Ele se escondeu atrás de uma parede em ruínas e desenterrara a grelha enferrujada sob ela, semioculta por terra e raízes. A entrada dos túneis.

Ele não a abriu imediatamente.

Em vez disso, sentou-se, pegou o quadro-negro da jaqueta e começou a desenhar os caminhos que estudara nos últimos dias. Distâncias. Curvas. Estimativas de tempo.

Depois de dez minutos, levantou-se e entrou na grelha.

Não iria escapar hoje.

Hoje, ele estava memorizando.

O túnel se abria ao redor dele, escuro, úmido e silencioso. Movia-se devagar, mas com confiança, seguindo a rota exata que planejara: pelos canais de drenagem do setor industrial, passando pelos junções colapsados e pelas antigas grades de segurança enterradas sob o bairro nobre de segundo nível.

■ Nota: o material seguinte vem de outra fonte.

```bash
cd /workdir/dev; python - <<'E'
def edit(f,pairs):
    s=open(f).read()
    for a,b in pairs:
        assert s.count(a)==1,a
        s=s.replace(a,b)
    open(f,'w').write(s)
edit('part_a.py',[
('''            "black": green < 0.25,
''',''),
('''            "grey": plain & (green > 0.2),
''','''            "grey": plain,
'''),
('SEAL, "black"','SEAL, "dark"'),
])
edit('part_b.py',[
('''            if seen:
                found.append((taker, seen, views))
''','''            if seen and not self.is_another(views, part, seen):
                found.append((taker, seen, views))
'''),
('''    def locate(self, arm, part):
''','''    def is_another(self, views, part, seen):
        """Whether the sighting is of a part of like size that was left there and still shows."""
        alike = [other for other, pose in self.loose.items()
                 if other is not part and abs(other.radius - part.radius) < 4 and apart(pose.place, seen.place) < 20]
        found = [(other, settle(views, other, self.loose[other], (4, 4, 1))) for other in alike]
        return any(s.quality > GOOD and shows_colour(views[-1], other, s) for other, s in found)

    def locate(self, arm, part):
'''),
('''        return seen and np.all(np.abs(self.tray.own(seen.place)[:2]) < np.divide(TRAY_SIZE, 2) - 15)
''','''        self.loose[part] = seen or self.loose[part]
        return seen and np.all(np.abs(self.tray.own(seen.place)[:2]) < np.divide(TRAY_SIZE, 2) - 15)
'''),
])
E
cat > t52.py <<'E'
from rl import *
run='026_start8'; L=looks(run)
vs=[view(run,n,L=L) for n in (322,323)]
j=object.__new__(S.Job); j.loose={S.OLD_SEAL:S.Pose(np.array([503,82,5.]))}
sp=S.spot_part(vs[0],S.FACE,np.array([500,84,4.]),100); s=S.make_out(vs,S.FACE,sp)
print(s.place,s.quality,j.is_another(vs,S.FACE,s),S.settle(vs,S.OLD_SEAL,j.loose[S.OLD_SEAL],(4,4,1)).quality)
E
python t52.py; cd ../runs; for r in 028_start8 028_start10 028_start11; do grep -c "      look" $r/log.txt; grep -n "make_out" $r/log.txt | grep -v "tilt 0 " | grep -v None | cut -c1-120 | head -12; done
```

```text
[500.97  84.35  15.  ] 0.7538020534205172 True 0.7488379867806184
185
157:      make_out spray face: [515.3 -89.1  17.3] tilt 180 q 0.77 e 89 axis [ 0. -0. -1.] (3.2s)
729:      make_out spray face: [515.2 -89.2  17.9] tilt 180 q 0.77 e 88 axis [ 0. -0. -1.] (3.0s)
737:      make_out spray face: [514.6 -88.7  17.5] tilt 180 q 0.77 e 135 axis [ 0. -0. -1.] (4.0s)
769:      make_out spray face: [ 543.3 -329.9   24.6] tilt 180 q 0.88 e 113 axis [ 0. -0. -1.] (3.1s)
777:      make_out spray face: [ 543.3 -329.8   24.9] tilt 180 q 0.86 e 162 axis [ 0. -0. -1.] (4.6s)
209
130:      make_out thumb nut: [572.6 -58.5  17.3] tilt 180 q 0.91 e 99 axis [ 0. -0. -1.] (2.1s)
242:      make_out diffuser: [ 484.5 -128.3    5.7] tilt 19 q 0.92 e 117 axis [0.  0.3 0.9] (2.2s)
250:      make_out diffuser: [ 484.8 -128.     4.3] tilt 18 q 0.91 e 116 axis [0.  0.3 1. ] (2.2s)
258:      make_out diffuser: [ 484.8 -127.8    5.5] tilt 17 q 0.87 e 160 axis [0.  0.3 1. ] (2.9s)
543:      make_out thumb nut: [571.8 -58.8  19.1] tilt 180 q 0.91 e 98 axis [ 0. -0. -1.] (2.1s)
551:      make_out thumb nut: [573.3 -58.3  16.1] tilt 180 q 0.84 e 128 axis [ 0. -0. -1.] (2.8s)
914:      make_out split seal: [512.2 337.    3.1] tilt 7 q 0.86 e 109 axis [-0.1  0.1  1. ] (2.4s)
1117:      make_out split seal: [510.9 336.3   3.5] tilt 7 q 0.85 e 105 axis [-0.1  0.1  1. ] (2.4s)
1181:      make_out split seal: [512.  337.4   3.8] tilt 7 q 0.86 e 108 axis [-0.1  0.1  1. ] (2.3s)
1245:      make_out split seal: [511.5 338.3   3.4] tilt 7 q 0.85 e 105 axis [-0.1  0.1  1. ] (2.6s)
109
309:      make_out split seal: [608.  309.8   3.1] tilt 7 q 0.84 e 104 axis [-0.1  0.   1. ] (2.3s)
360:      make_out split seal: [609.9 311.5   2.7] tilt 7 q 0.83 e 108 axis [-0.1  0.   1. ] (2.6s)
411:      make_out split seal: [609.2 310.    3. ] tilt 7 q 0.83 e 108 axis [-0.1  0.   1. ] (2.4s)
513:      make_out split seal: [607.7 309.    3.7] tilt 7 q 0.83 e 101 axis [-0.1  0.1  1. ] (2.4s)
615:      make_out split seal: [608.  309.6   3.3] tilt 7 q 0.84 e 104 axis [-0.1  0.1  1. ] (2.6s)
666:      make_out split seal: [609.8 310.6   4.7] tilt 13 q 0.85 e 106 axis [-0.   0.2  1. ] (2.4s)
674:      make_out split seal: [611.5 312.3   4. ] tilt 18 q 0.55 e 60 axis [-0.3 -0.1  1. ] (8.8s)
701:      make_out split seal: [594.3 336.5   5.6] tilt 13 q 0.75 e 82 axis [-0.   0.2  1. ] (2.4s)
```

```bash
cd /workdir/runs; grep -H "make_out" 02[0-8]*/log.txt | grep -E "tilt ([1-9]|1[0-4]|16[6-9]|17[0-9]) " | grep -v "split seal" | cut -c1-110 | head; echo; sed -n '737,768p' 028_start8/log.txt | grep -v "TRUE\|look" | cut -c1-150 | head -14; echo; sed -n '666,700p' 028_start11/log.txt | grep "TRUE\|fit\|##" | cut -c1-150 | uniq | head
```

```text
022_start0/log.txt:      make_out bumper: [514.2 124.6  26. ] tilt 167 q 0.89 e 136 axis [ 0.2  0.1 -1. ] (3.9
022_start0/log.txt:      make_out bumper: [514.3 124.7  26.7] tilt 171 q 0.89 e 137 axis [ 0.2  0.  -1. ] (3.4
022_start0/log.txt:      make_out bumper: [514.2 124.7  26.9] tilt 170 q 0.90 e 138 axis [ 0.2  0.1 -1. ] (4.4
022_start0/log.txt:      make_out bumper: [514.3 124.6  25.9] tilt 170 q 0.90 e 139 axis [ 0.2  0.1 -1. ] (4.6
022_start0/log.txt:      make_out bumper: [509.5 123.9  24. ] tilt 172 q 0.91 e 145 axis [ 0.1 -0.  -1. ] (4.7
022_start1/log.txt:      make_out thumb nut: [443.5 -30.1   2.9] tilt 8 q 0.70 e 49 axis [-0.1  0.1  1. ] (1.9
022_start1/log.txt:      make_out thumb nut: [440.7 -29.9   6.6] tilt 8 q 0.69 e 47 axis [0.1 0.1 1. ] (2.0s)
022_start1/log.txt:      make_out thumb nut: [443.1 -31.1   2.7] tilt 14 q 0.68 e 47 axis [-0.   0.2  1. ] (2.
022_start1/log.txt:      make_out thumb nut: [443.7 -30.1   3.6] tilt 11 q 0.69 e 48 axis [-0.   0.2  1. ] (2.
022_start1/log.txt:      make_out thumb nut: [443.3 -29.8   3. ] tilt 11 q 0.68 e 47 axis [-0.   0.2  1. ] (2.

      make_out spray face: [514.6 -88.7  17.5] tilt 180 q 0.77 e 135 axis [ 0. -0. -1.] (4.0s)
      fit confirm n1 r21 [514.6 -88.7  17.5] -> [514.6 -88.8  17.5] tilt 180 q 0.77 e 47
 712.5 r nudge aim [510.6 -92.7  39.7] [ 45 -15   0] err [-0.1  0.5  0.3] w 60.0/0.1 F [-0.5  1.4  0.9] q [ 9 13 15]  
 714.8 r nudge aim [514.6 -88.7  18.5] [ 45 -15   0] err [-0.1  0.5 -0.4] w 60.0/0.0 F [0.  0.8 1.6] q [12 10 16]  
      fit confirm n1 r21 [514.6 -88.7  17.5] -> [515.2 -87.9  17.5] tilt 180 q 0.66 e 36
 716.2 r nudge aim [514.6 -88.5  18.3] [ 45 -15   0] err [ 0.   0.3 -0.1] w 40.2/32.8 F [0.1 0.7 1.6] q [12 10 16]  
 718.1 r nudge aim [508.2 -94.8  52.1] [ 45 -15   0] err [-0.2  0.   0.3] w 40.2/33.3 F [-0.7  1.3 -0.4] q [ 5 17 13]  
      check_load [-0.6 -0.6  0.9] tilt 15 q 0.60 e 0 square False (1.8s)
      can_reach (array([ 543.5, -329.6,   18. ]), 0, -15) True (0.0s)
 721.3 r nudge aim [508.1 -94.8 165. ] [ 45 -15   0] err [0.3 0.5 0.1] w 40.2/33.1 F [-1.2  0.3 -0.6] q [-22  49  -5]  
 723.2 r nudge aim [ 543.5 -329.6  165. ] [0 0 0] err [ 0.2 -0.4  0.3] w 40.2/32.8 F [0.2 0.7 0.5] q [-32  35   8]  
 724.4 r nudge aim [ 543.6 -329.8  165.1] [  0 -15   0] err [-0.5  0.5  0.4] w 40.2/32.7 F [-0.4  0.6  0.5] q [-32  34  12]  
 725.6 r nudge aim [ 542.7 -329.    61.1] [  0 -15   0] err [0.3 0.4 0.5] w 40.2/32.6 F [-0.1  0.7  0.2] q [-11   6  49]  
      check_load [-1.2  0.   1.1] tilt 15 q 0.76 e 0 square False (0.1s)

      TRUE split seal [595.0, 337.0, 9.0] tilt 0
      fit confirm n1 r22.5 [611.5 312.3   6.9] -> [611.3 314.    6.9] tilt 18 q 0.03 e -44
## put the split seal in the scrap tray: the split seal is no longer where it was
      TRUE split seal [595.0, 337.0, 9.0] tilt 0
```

Cada trecho, cada curva, ele contava os passos.

Parava às vezes para colocar etiquetas de mana leves em pontos-chave—o suficiente para ajudar a refazer o trajeto se algo desse errado.

Depois de duas horas, saiu silenciosamente pelo outro lado, subiu por um shaft de manutenção semi-enterrado e registrou a entrada escondida atrás de um antigo armazém.

Marcou no mapa. Depois voltou atrás.

Quando voltou ao muro de perímetro da academia, o céu já estava negro como breu.

Subiu silenciosamente, saltou a mesma seção de telhado de antes e aterrissou dentro do recinto escolar sem fazer barulho.

Dez minutos depois, estava de volta no quarto, sem camisa novamente, encharcado de suor, olhando para o teto.

'Amanhã à noite.'

Ele fechou os olhos.

O verdadeiro treino começaria em breve.